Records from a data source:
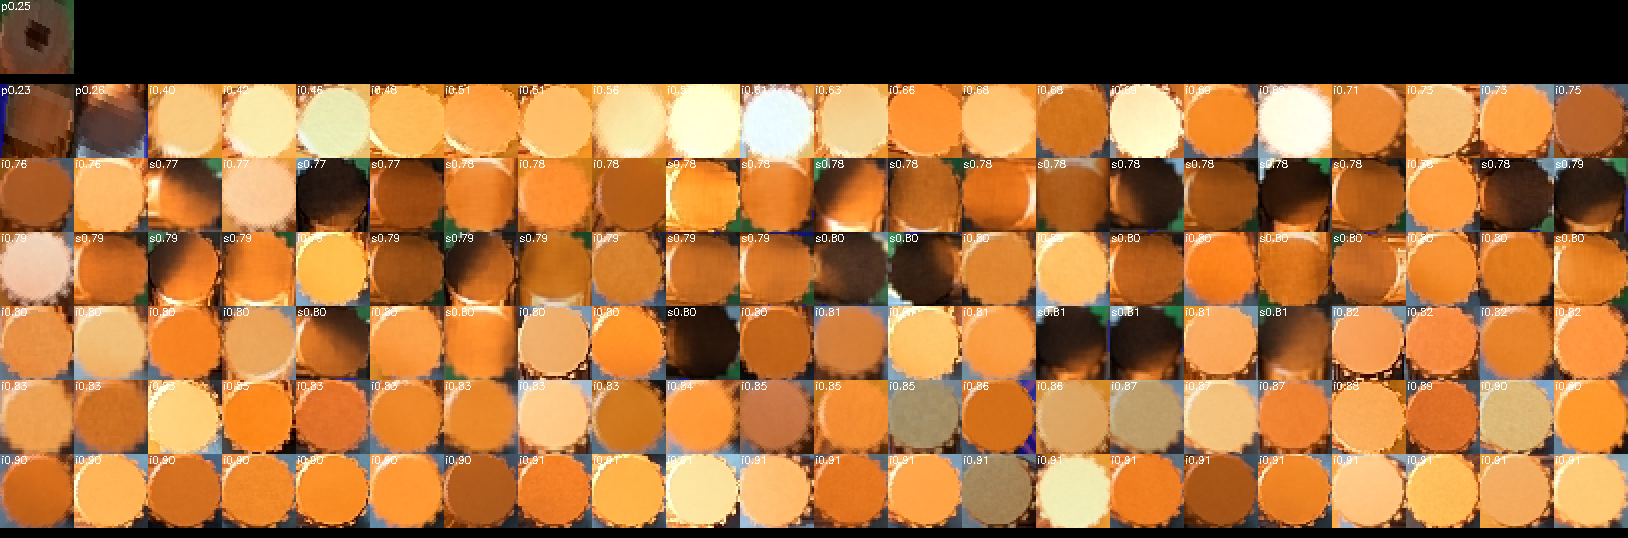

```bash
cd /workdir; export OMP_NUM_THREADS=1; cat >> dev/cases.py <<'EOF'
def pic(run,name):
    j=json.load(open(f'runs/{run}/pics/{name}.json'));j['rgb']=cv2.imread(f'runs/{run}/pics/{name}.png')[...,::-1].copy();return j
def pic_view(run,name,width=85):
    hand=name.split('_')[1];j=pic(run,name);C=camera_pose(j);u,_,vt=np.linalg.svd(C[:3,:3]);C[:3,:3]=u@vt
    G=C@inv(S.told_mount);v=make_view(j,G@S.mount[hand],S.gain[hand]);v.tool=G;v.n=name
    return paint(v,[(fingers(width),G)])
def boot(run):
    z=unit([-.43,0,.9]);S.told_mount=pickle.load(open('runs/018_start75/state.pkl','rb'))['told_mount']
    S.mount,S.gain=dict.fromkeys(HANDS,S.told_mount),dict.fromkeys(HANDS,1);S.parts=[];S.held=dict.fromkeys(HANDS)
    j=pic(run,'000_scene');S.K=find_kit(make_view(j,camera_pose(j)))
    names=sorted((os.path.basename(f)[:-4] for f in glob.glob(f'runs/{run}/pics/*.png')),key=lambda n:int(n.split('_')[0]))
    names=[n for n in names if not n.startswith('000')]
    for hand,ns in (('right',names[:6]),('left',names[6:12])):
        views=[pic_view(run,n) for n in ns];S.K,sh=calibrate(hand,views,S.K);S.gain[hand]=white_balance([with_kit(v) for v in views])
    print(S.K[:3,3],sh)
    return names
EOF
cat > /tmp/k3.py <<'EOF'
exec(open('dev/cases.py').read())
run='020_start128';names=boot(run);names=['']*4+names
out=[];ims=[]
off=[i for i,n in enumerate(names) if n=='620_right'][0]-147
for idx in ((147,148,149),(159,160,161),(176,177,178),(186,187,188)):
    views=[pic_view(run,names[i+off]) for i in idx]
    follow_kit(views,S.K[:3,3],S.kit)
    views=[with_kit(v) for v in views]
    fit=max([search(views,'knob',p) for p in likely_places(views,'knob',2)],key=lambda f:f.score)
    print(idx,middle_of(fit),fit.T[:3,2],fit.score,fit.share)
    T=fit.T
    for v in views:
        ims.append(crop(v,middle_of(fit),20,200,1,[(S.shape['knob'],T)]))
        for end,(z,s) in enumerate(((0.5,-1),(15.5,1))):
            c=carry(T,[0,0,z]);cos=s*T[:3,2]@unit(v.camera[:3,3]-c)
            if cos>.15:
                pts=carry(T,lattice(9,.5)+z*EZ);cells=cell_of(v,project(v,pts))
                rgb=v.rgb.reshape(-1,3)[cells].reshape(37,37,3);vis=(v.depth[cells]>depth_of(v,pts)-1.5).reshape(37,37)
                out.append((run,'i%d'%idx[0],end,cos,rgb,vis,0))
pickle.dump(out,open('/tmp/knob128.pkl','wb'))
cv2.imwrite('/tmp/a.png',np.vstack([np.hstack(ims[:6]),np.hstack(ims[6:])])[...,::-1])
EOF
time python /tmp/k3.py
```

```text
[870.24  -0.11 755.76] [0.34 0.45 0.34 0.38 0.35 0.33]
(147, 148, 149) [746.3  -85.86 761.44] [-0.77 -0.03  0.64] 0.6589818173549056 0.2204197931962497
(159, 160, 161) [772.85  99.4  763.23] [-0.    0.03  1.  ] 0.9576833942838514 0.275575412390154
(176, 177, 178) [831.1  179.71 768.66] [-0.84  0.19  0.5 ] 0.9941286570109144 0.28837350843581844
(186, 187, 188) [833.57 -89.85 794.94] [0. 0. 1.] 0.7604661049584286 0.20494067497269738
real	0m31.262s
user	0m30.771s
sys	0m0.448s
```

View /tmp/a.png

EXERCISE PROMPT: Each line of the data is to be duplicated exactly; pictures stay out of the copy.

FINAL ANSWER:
```bash
cd /workdir; export OMP_NUM_THREADS=1; cat >> dev/cases.py <<'EOF'
def pic(run,name):
    j=json.load(open(f'runs/{run}/pics/{name}.json'));j['rgb']=cv2.imread(f'runs/{run}/pics/{name}.png')[...,::-1].copy();return j
def pic_view(run,name,width=85):
    hand=name.split('_')[1];j=pic(run,name);C=camera_pose(j);u,_,vt=np.linalg.svd(C[:3,:3]);C[:3,:3]=u@vt
    G=C@inv(S.told_mount);v=make_view(j,G@S.mount[hand],S.gain[hand]);v.tool=G;v.n=name
    return paint(v,[(fingers(width),G)])
def boot(run):
    z=unit([-.43,0,.9]);S.told_mount=pickle.load(open('runs/018_start75/state.pkl','rb'))['told_mount']
    S.mount,S.gain=dict.fromkeys(HANDS,S.told_mount),dict.fromkeys(HANDS,1);S.parts=[];S.held=dict.fromkeys(HANDS)
    j=pic(run,'000_scene');S.K=find_kit(make_view(j,camera_pose(j)))
    names=sorted((os.path.basename(f)[:-4] for f in glob.glob(f'runs/{run}/pics/*.png')),key=lambda n:int(n.split('_')[0]))
    names=[n for n in names if not n.startswith('000')]
    for hand,ns in (('right',names[:6]),('left',names[6:12])):
        views=[pic_view(run,n) for n in ns];S.K,sh=calibrate(hand,views,S.K);S.gain[hand]=white_balance([with_kit(v) for v in views])
    print(S.K[:3,3],sh)
    return names
EOF
cat > /tmp/k3.py <<'EOF'
exec(open('dev/cases.py').read())
run='020_start128';names=boot(run);names=['']*4+names
out=[];ims=[]
off=[i for i,n in enumerate(names) if n=='620_right'][0]-147
for idx in ((147,148,149),(159,160,161),(176,177,178),(186,187,188)):
    views=[pic_view(run,names[i+off]) for i in idx]
    follow_kit(views,S.K[:3,3],S.kit)
    views=[with_kit(v) for v in views]
    fit=max([search(views,'knob',p) for p in likely_places(views,'knob',2)],key=lambda f:f.score)
    print(idx,middle_of(fit),fit.T[:3,2],fit.score,fit.share)
    T=fit.T
    for v in views:
        ims.append(crop(v,middle_of(fit),20,200,1,[(S.shape['knob'],T)]))
        for end,(z,s) in enumerate(((0.5,-1),(15.5,1))):
            c=carry(T,[0,0,z]);cos=s*T[:3,2]@unit(v.camera[:3,3]-c)
            if cos>.15:
                pts=carry(T,lattice(9,.5)+z*EZ);cells=cell_of(v,project(v,pts))
                rgb=v.rgb.reshape(-1,3)[cells].reshape(37,37,3);vis=(v.depth[cells]>depth_of(v,pts)-1.5).reshape(37,37)
                out.append((run,'i%d'%idx[0],end,cos,rgb,vis,0))
pickle.dump(out,open('/tmp/knob128.pkl','wb'))
cv2.imwrite('/tmp/a.png',np.vstack([np.hstack(ims[:6]),np.hstack(ims[6:])])[...,::-1])
EOF
time python /tmp/k3.py
```

```text
[870.24  -0.11 755.76] [0.34 0.45 0.34 0.38 0.35 0.33]
(147, 148, 149) [746.3  -85.86 761.44] [-0.77 -0.03  0.64] 0.6589818173549056 0.2204197931962497
(159, 160, 161) [772.85  99.4  763.23] [-0.    0.03  1.  ] 0.9576833942838514 0.275575412390154
(176, 177, 178) [831.1  179.71 768.66] [-0.84  0.19  0.5 ] 0.9941286570109144 0.28837350843581844
(186, 187, 188) [833.57 -89.85 794.94] [0. 0. 1.] 0.7604661049584286 0.20494067497269738
real	0m31.262s
user	0m30.771s
sys	0m0.448s
```

View /tmp/a.png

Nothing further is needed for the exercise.